Rudolf Wojtowicz

Personal information
- Date of birth: 9 June 1956 (age 68)
- Place of birth: Bytom, Poland
- Height: 1.80 m (5 ft 11 in)
- Position(s): Defender, midfielder

Senior career*
- Years: Team / Apps / (Gls)
- 1973–1982: Szombierki Bytom / 199 / (16)
- 1982–1986: Bayer Leverkusen / 76 / (2)
- 1986–1992: Fortuna Düsseldorf / 144 / (1)
- Total:  / 419 / (19)

International career
- 1978: Poland / 1 / (0)

Managerial career
- 1996–1997: Fortuna Düsseldorf

= Rudolf Wojtowicz =

Polish footballer

Rudolf Wojtowicz (born 9 June 1956) is a Polish former professional footballer, who in different periods of his career was a defender or midfielder.

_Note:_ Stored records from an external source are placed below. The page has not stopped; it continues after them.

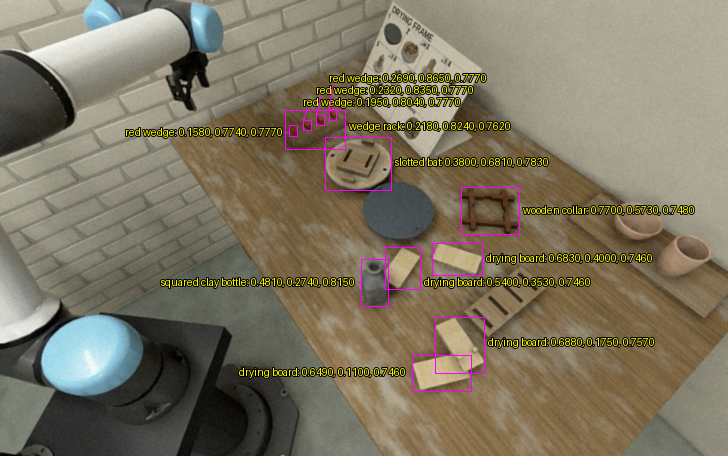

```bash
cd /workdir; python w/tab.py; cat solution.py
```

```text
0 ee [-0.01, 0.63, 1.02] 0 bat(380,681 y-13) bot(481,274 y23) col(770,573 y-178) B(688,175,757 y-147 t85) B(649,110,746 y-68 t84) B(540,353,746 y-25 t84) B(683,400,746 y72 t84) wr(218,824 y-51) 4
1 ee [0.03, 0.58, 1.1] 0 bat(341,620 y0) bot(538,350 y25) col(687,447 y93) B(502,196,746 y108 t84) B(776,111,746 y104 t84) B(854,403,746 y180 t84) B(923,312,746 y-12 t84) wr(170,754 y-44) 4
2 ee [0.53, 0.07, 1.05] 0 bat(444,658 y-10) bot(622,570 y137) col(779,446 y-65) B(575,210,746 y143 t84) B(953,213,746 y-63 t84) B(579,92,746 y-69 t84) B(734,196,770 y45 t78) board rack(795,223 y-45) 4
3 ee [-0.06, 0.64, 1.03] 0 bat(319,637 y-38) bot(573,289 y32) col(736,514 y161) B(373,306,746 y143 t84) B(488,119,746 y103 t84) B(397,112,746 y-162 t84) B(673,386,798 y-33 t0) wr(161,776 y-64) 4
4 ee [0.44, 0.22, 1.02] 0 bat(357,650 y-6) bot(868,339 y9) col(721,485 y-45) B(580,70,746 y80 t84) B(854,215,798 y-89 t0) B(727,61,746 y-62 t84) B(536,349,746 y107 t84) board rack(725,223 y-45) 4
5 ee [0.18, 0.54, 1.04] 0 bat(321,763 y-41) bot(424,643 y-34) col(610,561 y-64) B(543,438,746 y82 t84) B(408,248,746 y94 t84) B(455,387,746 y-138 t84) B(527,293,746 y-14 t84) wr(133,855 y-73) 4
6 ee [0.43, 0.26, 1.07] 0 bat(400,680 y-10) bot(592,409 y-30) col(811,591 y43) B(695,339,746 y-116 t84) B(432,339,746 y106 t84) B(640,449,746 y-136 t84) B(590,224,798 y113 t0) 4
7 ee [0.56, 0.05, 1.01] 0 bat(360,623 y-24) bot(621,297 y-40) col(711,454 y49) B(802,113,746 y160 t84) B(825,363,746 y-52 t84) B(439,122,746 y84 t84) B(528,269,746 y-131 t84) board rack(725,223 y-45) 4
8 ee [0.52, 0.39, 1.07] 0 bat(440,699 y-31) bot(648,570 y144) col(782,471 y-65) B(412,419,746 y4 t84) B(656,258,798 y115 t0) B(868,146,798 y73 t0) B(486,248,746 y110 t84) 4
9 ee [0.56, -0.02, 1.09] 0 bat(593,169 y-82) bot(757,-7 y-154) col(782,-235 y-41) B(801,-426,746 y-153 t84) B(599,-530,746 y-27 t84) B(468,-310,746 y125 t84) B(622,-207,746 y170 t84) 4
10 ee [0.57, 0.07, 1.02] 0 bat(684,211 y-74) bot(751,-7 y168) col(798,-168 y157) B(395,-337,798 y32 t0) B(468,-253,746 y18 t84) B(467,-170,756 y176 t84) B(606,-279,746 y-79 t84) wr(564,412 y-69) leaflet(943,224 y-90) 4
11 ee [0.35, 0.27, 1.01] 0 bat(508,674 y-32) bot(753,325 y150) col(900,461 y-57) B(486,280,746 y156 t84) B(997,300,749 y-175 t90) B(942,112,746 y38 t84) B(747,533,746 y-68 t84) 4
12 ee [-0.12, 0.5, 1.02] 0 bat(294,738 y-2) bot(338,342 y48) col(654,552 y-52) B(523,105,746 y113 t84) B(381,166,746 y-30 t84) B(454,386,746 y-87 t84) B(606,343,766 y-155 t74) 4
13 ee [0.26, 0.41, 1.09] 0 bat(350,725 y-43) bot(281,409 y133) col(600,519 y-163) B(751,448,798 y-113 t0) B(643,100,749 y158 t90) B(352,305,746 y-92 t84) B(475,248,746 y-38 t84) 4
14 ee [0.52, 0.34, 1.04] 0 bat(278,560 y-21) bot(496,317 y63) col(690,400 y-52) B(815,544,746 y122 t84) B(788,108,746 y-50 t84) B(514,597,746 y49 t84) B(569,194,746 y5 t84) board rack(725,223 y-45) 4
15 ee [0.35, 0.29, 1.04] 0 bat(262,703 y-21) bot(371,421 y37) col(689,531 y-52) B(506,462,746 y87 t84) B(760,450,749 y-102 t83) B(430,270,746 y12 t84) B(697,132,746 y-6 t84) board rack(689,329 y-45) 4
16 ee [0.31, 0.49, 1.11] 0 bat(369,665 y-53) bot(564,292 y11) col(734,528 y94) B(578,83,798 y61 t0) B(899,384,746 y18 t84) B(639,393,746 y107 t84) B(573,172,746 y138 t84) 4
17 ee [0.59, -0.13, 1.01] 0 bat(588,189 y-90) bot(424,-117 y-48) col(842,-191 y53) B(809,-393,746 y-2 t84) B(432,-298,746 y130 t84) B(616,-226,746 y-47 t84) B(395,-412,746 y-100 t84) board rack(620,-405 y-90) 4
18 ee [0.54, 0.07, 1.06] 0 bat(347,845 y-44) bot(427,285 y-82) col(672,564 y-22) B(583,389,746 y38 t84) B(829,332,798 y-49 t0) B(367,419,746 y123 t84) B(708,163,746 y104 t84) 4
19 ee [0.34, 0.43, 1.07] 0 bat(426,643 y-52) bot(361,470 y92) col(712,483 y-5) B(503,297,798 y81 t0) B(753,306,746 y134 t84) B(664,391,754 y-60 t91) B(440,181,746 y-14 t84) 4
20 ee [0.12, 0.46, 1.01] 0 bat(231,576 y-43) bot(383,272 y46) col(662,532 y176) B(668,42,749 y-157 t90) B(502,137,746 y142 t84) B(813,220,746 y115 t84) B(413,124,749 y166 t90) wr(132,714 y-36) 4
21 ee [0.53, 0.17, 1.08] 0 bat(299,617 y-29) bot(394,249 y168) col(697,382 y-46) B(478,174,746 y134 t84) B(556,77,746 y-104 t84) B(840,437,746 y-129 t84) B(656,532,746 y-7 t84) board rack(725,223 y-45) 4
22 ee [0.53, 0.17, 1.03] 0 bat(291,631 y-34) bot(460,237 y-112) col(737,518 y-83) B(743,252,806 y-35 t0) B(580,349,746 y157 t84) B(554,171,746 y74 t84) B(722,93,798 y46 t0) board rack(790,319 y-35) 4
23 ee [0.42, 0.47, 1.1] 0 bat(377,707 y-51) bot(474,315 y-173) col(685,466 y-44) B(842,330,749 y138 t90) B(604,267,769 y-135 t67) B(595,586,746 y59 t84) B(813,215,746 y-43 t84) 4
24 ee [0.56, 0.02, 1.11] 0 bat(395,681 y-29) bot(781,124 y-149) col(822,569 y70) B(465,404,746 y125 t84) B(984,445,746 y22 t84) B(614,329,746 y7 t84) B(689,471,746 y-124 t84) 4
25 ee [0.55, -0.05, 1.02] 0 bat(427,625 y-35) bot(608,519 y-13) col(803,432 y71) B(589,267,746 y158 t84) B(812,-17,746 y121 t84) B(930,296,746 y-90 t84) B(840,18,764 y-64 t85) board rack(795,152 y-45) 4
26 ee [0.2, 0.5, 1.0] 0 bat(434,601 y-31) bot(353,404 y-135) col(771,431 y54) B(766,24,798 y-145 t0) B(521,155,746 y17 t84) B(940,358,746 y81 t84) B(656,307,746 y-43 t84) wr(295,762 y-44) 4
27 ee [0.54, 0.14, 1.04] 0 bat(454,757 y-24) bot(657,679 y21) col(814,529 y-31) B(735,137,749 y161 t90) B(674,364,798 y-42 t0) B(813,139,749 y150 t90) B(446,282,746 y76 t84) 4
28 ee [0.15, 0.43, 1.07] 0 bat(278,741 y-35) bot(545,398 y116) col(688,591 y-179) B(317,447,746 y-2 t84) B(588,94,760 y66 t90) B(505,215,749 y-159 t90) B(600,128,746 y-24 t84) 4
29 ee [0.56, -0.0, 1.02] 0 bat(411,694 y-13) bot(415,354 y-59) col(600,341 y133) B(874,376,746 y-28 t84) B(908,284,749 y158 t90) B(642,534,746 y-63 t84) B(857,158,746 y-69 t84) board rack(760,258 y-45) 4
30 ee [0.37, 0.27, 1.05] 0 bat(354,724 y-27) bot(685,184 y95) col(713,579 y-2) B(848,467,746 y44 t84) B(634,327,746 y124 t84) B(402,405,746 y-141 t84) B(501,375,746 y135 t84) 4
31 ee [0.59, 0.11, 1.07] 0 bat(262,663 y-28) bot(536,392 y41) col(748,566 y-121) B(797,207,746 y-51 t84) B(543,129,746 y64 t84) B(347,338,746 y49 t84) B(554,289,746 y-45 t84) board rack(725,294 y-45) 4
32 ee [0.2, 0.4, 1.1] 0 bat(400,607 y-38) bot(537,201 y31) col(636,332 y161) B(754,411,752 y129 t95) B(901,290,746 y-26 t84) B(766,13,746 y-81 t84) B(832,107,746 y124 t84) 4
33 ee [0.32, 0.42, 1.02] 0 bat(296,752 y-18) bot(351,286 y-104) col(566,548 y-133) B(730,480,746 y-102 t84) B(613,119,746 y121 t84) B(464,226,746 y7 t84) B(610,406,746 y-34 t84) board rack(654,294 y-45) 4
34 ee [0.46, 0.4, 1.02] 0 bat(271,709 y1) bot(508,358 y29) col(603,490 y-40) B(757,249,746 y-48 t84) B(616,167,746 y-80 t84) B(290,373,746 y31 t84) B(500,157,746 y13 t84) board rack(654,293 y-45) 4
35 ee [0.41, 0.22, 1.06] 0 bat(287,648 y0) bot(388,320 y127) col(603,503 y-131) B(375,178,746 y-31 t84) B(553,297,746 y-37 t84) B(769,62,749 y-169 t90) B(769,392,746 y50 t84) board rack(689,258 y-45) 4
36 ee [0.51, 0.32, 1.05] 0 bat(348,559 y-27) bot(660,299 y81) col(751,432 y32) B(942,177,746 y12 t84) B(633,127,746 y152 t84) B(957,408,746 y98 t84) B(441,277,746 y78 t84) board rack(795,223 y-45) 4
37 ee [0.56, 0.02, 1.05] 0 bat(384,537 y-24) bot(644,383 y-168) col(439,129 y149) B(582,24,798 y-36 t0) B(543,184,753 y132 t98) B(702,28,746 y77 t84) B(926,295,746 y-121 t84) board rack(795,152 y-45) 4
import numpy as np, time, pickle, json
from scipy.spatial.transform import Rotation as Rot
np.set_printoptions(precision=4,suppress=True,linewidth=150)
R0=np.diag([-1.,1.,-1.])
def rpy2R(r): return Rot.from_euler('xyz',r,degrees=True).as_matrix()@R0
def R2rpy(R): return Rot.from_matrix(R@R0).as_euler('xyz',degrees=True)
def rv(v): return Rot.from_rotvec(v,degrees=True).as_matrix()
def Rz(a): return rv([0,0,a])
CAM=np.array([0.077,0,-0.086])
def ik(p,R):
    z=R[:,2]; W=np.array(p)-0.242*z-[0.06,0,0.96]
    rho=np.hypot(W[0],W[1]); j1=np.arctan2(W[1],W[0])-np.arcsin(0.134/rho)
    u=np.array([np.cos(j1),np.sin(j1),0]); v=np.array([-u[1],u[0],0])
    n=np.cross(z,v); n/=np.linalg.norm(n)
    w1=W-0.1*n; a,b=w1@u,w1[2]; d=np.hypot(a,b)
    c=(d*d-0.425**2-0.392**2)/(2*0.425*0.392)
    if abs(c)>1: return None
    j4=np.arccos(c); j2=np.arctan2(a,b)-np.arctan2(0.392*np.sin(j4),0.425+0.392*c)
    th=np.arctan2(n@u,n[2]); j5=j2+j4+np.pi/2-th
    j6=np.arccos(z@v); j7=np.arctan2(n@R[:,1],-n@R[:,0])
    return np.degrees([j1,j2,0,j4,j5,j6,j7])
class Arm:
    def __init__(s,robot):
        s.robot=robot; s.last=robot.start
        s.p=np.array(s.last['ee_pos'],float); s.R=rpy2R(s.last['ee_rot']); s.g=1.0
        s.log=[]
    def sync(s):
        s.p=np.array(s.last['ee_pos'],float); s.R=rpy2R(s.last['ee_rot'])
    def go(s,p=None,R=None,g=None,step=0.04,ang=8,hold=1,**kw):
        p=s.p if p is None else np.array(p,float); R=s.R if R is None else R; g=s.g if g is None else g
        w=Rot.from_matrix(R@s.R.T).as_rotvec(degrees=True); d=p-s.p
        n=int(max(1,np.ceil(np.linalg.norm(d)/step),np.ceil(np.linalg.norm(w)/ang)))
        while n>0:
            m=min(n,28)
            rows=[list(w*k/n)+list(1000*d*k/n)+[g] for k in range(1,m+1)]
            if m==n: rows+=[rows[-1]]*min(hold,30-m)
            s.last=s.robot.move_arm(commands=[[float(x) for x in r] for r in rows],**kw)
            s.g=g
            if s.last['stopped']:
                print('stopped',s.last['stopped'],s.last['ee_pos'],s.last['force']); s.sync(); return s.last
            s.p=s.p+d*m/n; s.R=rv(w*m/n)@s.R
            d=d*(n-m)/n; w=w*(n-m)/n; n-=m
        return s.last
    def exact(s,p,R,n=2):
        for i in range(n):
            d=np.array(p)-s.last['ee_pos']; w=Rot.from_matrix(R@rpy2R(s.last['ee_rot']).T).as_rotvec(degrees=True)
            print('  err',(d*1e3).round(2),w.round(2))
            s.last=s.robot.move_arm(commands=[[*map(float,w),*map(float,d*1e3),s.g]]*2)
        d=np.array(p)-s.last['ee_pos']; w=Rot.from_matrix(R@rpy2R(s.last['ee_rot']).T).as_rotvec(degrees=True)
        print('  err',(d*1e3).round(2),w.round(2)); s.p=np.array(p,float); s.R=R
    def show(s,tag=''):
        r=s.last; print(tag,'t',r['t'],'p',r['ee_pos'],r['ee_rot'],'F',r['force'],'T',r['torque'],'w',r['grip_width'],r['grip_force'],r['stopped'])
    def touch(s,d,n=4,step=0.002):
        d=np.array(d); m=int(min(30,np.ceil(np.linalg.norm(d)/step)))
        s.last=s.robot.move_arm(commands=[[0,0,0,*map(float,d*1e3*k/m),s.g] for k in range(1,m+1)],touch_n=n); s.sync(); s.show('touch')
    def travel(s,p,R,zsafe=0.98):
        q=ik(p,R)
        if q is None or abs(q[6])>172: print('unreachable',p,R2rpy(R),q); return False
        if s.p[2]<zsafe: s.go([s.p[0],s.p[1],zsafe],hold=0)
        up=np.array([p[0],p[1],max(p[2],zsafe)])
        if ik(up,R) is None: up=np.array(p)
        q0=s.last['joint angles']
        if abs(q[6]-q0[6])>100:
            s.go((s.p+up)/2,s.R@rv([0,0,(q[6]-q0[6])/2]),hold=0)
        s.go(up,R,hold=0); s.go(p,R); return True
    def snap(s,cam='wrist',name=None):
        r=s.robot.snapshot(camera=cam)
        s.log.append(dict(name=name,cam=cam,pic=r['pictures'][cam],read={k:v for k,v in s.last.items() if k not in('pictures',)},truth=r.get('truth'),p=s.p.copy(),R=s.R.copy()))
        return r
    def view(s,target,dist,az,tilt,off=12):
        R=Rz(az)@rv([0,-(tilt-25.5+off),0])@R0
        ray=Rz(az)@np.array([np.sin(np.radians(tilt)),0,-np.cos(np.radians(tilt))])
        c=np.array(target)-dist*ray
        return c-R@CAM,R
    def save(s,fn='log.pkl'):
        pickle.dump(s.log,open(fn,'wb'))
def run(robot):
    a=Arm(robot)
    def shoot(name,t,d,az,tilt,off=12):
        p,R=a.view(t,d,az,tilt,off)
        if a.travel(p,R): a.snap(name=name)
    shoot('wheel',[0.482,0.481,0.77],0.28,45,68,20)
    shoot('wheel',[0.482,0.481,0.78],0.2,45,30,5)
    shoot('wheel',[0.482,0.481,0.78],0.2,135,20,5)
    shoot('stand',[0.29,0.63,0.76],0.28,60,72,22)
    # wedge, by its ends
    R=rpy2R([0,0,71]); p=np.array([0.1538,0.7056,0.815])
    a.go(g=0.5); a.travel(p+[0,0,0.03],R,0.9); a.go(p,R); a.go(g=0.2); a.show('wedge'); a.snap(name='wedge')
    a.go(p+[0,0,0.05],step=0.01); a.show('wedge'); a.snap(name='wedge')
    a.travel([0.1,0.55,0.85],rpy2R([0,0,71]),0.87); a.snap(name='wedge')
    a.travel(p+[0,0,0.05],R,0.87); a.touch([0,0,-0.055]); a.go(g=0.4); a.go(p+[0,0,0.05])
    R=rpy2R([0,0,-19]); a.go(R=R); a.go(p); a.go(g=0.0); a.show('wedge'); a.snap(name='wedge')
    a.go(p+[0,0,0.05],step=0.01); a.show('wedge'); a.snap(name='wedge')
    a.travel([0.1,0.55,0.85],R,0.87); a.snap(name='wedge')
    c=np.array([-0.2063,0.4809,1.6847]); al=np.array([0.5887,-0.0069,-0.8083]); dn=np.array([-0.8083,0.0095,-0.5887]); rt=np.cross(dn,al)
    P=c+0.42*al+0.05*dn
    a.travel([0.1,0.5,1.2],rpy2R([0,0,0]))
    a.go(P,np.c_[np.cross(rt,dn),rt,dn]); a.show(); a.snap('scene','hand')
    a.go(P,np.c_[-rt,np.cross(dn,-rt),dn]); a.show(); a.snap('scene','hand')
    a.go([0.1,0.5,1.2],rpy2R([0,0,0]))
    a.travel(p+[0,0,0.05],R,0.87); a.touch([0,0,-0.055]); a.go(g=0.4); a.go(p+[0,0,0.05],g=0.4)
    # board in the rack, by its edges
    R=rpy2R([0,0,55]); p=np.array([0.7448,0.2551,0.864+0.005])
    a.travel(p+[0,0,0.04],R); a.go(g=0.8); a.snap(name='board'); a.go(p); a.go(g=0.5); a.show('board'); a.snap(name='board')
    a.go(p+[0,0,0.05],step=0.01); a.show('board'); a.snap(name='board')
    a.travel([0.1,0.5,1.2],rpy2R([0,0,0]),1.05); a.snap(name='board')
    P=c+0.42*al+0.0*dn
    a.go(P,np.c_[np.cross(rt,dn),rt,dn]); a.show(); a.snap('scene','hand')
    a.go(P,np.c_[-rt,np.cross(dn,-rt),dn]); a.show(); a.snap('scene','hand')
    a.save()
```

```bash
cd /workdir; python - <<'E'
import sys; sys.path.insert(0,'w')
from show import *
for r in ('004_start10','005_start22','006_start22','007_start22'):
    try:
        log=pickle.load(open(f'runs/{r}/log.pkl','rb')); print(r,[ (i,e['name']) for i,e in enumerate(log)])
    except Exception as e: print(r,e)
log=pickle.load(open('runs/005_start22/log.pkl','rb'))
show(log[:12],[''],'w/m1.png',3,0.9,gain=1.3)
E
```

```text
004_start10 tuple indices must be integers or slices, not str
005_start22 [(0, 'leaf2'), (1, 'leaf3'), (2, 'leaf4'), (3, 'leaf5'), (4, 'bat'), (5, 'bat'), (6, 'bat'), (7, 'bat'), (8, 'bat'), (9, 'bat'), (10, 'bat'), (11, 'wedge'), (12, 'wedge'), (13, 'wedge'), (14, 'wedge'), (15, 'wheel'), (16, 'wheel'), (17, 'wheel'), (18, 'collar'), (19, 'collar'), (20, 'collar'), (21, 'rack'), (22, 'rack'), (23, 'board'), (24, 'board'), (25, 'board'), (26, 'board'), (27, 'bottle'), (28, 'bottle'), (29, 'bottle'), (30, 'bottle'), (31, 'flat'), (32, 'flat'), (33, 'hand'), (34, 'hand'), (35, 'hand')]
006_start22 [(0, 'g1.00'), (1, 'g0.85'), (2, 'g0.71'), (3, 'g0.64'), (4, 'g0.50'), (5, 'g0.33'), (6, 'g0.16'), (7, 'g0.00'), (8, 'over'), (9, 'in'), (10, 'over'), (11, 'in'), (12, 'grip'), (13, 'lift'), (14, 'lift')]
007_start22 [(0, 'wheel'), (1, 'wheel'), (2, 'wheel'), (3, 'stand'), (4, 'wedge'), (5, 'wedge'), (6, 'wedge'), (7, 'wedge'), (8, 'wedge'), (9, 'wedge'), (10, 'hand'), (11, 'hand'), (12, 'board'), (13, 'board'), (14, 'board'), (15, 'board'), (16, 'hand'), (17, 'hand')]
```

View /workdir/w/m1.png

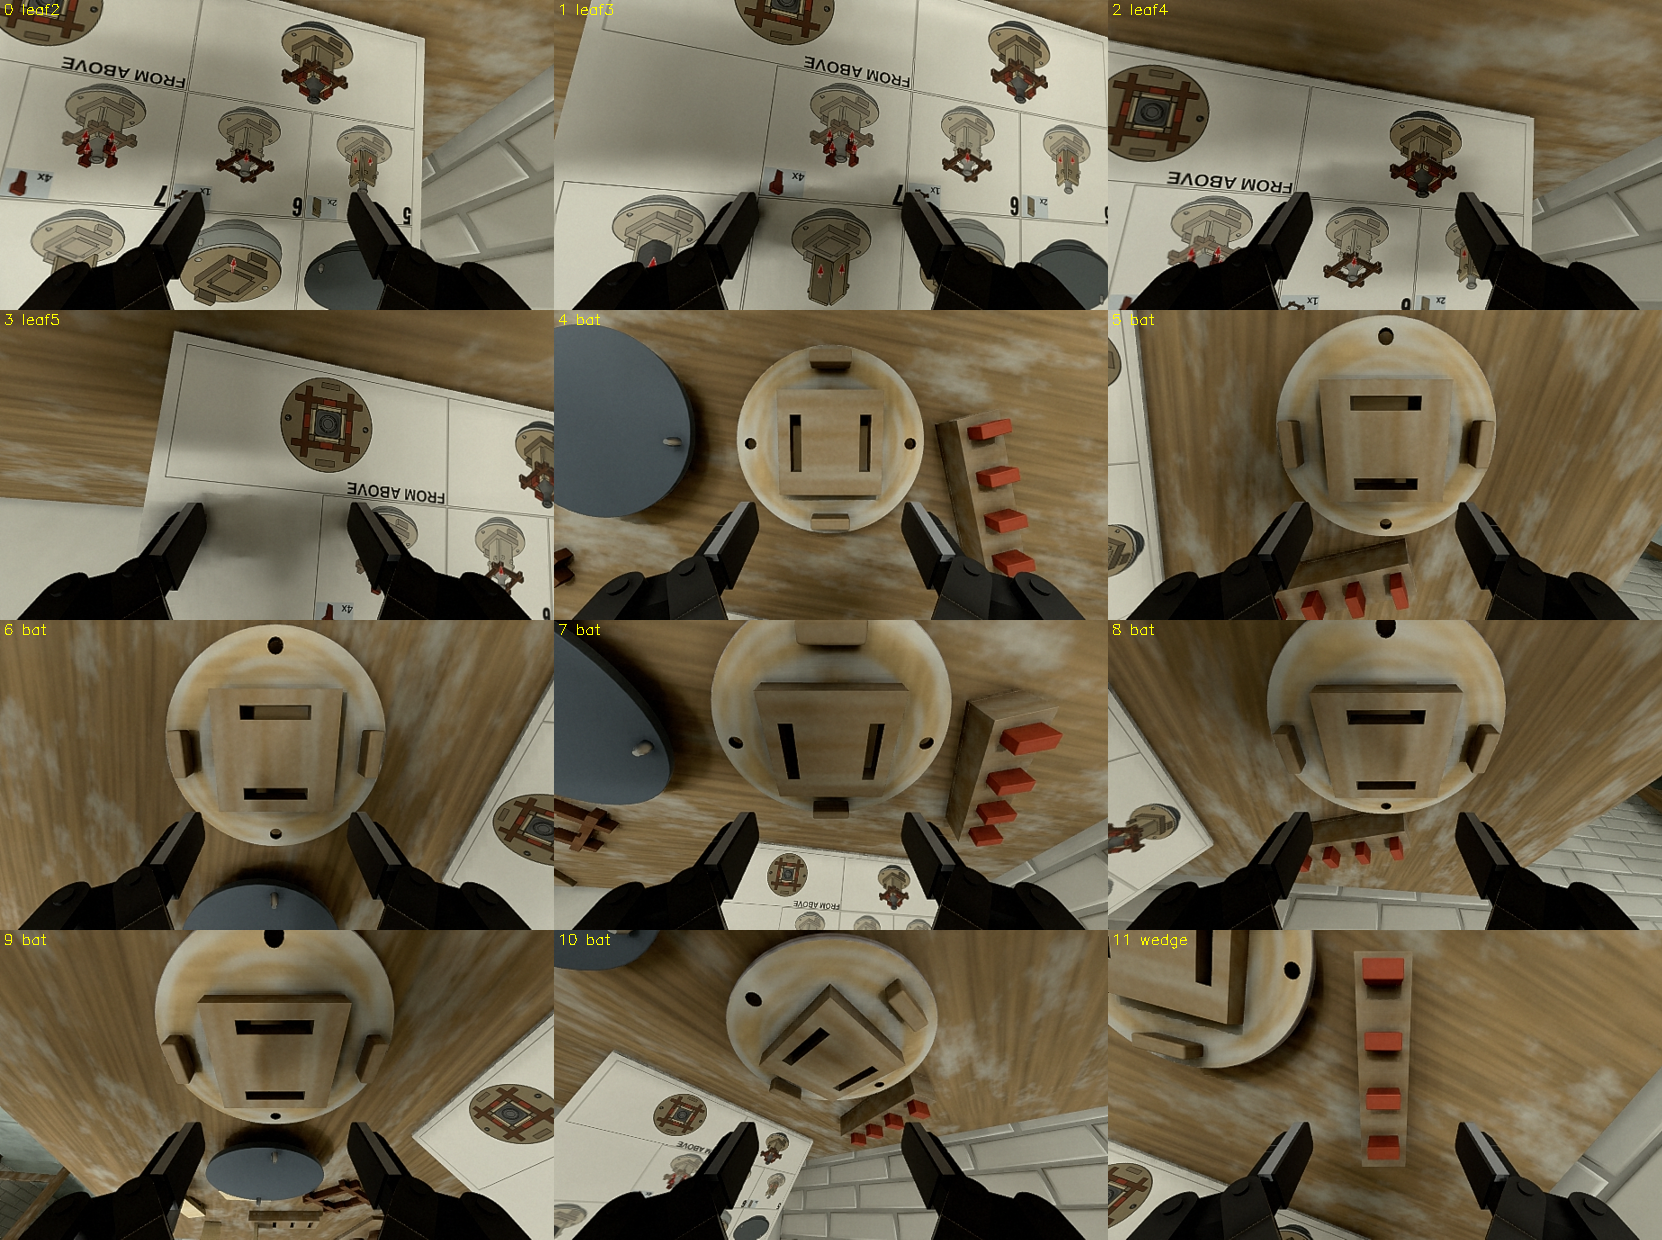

Wojtowicz initially represented Szombierki Bytom, winning the Polish title in 1980. In the early 1980s, he left Poland and settled in Germany. Wojtowicz played for Bayer Leverkusen from 1982 to 1986, as well as Fortuna Düsseldorf, from 1986 to 1992. Between 1996 and 1997, he was the head coach of Fortuna.

Wojtowicz was capped once for Poland, in a game against Ireland on 12 April 1978.